Ten Irish defence force personnel are in the core 87-strong mission. Most of the training of Somalia’s defence forces takes place in Bihanga, Uganda, because of the security problems in Somalia, but the aim is to move when possible.
“The duty of care incumbent on me as mission commander towards the personnel of EUTM [EU training mission] Somalia provided by the member states will be adhered to and respected prior to making the definitive decision to move the operation to Mogadishu,” said Brig Gen Gerald Aherne yesterday, after he briefed EU defence ministers in Dublin on the mission.
The decision to move to Mogadishu would also be based on the security situation, said Gen Patrick de Rousiers, chairman of the EU’s military committee. “There is no timeframe, there is no decision.

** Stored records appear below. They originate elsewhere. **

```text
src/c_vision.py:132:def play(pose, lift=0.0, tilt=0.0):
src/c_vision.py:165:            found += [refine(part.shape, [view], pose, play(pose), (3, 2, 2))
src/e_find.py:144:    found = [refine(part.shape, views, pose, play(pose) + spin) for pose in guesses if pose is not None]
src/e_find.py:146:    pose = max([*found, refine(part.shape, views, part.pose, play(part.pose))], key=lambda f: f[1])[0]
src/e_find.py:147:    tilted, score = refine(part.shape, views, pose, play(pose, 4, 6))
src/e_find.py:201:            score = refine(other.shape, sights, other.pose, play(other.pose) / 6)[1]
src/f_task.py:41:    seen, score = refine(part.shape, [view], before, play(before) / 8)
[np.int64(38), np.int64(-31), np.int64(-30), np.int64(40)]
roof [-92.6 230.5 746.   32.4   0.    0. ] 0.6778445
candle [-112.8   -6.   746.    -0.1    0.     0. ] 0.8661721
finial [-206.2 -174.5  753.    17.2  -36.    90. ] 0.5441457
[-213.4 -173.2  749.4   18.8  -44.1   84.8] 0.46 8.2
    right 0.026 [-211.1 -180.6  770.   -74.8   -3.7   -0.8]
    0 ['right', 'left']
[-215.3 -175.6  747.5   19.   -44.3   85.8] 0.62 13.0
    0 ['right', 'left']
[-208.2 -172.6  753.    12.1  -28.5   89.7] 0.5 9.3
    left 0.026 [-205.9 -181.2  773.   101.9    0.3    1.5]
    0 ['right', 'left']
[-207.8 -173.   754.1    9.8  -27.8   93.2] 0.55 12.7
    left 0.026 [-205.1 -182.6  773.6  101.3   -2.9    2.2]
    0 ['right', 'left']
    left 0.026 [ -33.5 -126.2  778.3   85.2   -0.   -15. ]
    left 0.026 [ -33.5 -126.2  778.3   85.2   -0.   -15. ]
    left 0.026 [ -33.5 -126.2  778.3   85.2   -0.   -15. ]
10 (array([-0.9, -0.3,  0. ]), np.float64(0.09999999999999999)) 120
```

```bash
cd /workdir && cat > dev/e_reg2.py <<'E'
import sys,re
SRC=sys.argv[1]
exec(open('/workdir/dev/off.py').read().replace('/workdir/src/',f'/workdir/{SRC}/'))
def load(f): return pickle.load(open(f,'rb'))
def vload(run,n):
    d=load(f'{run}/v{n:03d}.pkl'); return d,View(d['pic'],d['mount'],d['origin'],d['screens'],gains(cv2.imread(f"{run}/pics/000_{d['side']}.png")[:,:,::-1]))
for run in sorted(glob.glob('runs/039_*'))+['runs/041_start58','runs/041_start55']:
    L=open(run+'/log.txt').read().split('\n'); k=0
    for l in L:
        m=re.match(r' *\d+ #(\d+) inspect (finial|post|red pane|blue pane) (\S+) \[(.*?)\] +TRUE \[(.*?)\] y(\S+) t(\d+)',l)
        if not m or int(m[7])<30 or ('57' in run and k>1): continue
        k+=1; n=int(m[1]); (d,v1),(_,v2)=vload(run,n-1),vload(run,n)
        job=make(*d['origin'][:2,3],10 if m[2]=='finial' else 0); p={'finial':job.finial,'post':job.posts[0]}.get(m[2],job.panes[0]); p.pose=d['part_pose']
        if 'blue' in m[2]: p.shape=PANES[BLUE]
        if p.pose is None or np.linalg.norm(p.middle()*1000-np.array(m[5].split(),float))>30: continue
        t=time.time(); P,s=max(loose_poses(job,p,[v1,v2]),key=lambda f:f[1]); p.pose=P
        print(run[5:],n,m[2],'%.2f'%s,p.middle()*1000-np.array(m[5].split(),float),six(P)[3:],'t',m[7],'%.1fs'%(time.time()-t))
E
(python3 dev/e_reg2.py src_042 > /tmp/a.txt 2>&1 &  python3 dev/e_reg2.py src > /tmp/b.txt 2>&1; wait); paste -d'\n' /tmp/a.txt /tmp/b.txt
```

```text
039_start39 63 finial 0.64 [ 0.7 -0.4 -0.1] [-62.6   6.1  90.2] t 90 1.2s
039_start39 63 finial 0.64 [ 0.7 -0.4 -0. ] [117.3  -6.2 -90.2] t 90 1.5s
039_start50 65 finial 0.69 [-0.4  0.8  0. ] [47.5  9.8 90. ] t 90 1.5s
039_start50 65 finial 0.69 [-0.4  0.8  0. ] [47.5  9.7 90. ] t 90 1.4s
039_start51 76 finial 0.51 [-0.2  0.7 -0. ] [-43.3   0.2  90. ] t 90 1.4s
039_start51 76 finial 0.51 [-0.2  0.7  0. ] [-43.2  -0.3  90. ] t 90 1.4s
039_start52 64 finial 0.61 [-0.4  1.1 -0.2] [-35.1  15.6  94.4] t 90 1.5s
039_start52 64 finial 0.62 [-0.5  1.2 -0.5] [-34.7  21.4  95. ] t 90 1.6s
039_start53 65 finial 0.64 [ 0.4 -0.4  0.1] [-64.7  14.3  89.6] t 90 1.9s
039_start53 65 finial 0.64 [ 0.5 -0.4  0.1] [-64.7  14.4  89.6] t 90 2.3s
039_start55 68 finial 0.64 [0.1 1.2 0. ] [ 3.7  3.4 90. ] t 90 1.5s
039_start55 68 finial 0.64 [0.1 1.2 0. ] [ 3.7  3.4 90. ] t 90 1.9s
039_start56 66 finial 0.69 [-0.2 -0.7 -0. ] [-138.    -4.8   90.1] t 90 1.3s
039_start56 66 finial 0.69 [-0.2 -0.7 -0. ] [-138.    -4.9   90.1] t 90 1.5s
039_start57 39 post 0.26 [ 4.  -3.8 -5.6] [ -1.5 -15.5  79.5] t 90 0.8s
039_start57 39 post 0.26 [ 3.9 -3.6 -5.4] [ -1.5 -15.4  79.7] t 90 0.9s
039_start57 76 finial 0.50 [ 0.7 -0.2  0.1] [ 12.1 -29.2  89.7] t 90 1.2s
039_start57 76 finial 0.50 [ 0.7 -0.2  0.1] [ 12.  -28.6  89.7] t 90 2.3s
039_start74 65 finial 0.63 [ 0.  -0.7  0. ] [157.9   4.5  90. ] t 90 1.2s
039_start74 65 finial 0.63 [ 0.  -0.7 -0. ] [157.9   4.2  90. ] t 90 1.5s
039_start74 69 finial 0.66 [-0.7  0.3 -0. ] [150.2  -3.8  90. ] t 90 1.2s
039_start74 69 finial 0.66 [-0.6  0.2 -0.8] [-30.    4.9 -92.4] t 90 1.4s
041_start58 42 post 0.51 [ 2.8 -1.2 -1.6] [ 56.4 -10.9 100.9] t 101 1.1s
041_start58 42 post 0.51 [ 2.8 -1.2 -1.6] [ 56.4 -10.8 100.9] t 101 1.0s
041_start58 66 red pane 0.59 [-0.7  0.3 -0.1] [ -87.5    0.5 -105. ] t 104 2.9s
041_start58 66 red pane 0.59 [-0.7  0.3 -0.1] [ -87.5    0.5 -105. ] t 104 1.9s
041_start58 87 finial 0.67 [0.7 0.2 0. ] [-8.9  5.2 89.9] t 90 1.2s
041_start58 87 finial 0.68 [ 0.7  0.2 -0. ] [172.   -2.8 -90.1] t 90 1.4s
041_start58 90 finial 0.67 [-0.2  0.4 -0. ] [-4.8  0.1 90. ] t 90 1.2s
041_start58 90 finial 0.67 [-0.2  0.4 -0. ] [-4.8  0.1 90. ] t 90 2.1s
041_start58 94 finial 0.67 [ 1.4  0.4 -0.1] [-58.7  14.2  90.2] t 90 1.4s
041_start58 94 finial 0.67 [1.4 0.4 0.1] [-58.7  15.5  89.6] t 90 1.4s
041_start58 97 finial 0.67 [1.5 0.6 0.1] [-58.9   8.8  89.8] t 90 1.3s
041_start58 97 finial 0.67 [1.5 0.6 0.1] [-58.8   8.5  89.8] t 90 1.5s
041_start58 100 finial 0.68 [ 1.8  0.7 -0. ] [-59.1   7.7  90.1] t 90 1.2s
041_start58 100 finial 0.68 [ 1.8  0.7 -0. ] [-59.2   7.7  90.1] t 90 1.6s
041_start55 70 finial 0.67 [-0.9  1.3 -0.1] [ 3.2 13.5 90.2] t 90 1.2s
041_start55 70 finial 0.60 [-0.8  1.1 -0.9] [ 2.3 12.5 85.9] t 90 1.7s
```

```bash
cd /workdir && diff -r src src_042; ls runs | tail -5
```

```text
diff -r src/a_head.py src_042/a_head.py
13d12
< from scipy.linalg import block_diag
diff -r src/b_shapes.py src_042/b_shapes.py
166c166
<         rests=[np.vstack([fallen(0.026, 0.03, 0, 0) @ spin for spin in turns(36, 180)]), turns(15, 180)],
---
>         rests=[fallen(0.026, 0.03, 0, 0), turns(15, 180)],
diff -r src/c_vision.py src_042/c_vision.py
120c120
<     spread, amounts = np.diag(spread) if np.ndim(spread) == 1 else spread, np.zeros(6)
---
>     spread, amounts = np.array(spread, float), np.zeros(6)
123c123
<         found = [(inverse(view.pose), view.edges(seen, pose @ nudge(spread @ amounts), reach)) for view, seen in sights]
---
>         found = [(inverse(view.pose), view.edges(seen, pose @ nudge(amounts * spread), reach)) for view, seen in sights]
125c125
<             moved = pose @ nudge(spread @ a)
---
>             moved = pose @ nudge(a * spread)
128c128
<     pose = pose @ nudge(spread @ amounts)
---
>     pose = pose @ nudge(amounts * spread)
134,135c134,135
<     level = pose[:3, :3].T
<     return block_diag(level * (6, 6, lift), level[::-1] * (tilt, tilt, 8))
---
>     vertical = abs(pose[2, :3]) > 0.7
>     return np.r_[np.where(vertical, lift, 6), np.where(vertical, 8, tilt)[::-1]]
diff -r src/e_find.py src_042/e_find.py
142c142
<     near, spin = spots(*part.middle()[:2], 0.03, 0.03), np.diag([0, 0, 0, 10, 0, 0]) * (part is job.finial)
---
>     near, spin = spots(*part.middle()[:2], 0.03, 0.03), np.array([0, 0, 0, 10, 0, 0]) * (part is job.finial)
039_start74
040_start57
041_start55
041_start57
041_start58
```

There is a willingness, an objective but there is no firm date,” he said.
The EU mission has since 2010 trained 3,000 members of the Somali defence forces who will be sent back to Somalia to help the government establish control over the country and stabilise the war-torn state. “They could be very significant players in the Somali national armed forces,” said Brig Gen Aherne.
The EU mission is also giving specialised training to 300 personnel from the 3,000 already trained. This would involve training for company commanders and military police, said Brig Gen Aherne. The training will also involve human rights training and protection of civilians.
The mission will provide strategic advice to Somalia’s defence ministry and army as well as advice on training.
Last month the EU extended the mandate of the mission until March 2015 with funding of €11.6 million provided. On February 1st, Brig Gen Aherne took over command of the mission from Col Michael Beary, also Irish.
Personnel from 12 EU member states and Serbia are involved in the mission.
The EU also has a naval operation and a civilian mission in Somalia to address the problems of piracy.